LEGENDA ASAL USUL REOG PONOROGO
Di bentangan permadani kebudayaan
Nusantara, tergelar sebuah pertunjukan agung yang menyatukan kekuatan
adiluhung, keindahan seni, dan aura mistis yang pekat. Inilah Reog Ponorogo,
sebuah mahakarya yang bukan sekadar tarian, melainkan sebuah narasi kolosal
tentang kegigihan seorang raja dari tanah Ponorogo, kecerdasan seorang patih,
serta sebuah sindiran politik yang terselubung di balik kemegahan topeng
raksasa. Kisah ini bermula dari jantung kehidupan Kerajaan Wengker, cikal bakal
Ponorogo, sebuah epik tentang cinta, tekad, dan pertarungan dahsyat yang
melahirkan salah satu kesenian paling memukau di dunia.
Di sebuah negeri yang subur
makmur di sisi timur Gunung Lawu, berdiri kokoh sebuah kerajaan perkasa bernama
Kerajaan Wengker, yang kini dikenal sebagai Ponorogo. Negeri ini termasyhur
sebagai wilayah yang damai dan sejahtera di bawah kepemimpinan seorang raja
muda yang arif bijaksana, gagah perkasa, serta memiliki kesaktian mandraguna.
Raja tersebut bergelar Prabu Klono Sewandono. Wibawanya yang agung membuat
seluruh rakyatnya hidup dalam ketenteraman, menaruh hormat dan cinta yang tulus
kepada pemimpin mereka.
Prabu Klono Sewandono bukan hanya
seorang pemimpin yang cakap dalam tata kelola pemerintahan, tetapi juga seorang
kesatria pilih tanding dari tanah Wengker. Beliau gemar mengembara, menjalankan
laku tapa, dan menimba ilmu dari berbagai guru spiritual terkemuka. Salah satu
pusaka andalannya yang paling legendaris adalah sebuah senjata gaib bernama
Pecut Samandiman. Konon, sekali lecutan dari pusaka ini sanggup mengguncang
langit dan meruntuhkan gunung, menjadi bukti nyata kekuatan spiritual sang
raja.
Dalam menjalankan roda
pemerintahannya, Prabu Klono Sewandono senantiasa didampingi oleh seorang patih
yang teramat setia dan cerdik, Patih Bujang Ganong. Patih yang juga berasal
dari tanah Ponorogo ini memiliki perawakan yang lincah dan wajah yang jenaka,
namun di balik penampilannya yang lucu tersimpan kecerdasan serta kesaktian
yang tinggi. Ia adalah mata dan telinga bagi sang raja, seorang penasihat
tepercaya yang selalu memberikan pandangan bernas dalam setiap pengambilan
keputusan penting kerajaan.
Meskipun Kerajaan Wengker telah
mencapai puncak kejayaan, Prabu Klono Sewandono merasakan sebuah kehampaan di
dalam sanubarinya. Di usianya yang telah matang, ia belum juga menemukan
seorang permaisuri. Ia merindukan kehadiran seorang pendamping hidup yang tidak
hanya rupawan, tetapi juga memiliki keanggunan dan kecerdasan yang sepadan
dengannya. Kerinduan ini sering ia panjatkan dalam doa dan laku spiritualnya,
berharap Allah Yang Maha Kuasa berkenan memberinya petunjuk.

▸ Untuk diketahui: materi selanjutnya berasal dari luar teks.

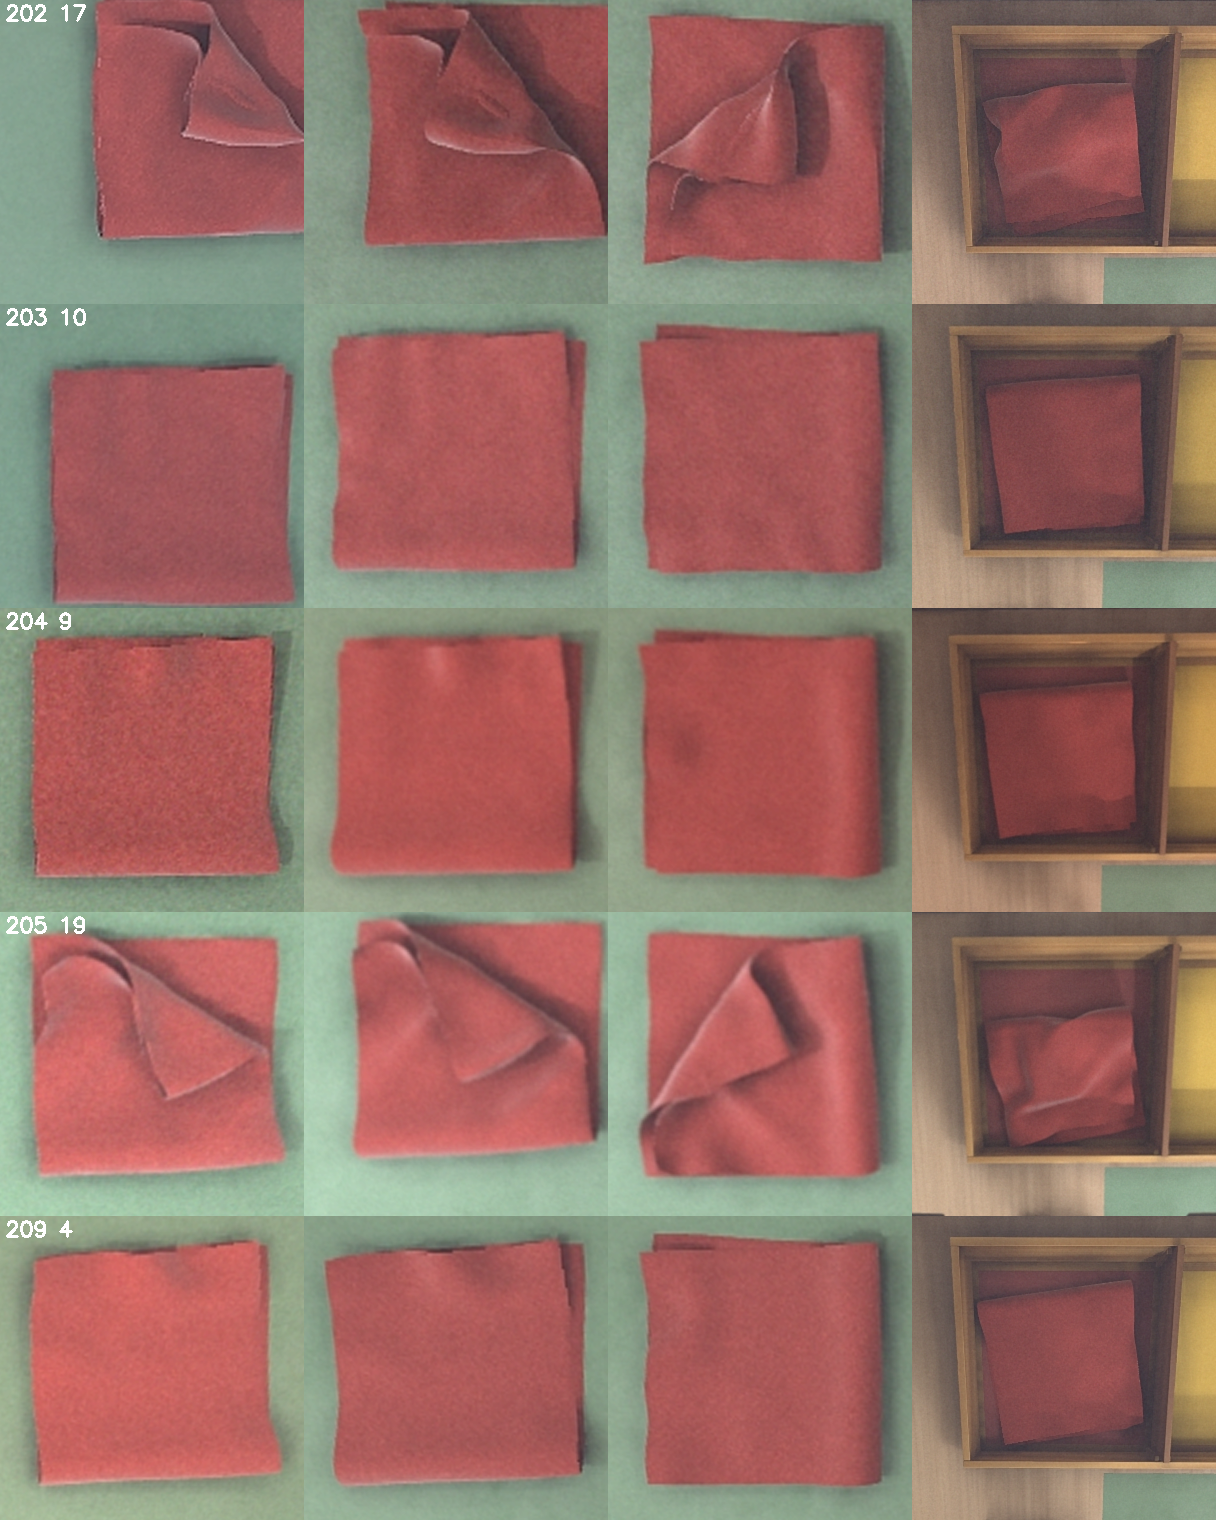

Hingga pada suatu malam yang
hening, saat sang raja tengah beristirahat di istananya di Wengker, ia menerima
sebuah wangsit melalui mimpi. Dalam mimpinya, ia menyaksikan sosok seorang
putri yang kecantikannya tiada tara, laksana bidadari yang turun dari
kahyangan. Mimpi gaib itulah yang kelak menjadi titik awal dari sebuah
perjalanan besar yang sarat rintangan, sebuah pengembaraan yang akan mengukir sejarah
dan melahirkan sebuah kesenian agung dari Ponorogo.
Mimpi yang dialami Prabu Klono
Sewandono terasa begitu nyata dan terus berulang setiap malamnya. Dalam bunga
tidurnya, ia melihat dengan sangat jelas paras seorang putri cantik jelita yang
bertahta di sebuah kerajaan besar di wilayah timur, yaitu Kerajaan Kediri.
Putri itu adalah Dewi Sanggalangit, putri mahkota yang tidak hanya terkenal
karena kecantikannya, tetapi juga karena kecerdasan dan kebijaksanaannya.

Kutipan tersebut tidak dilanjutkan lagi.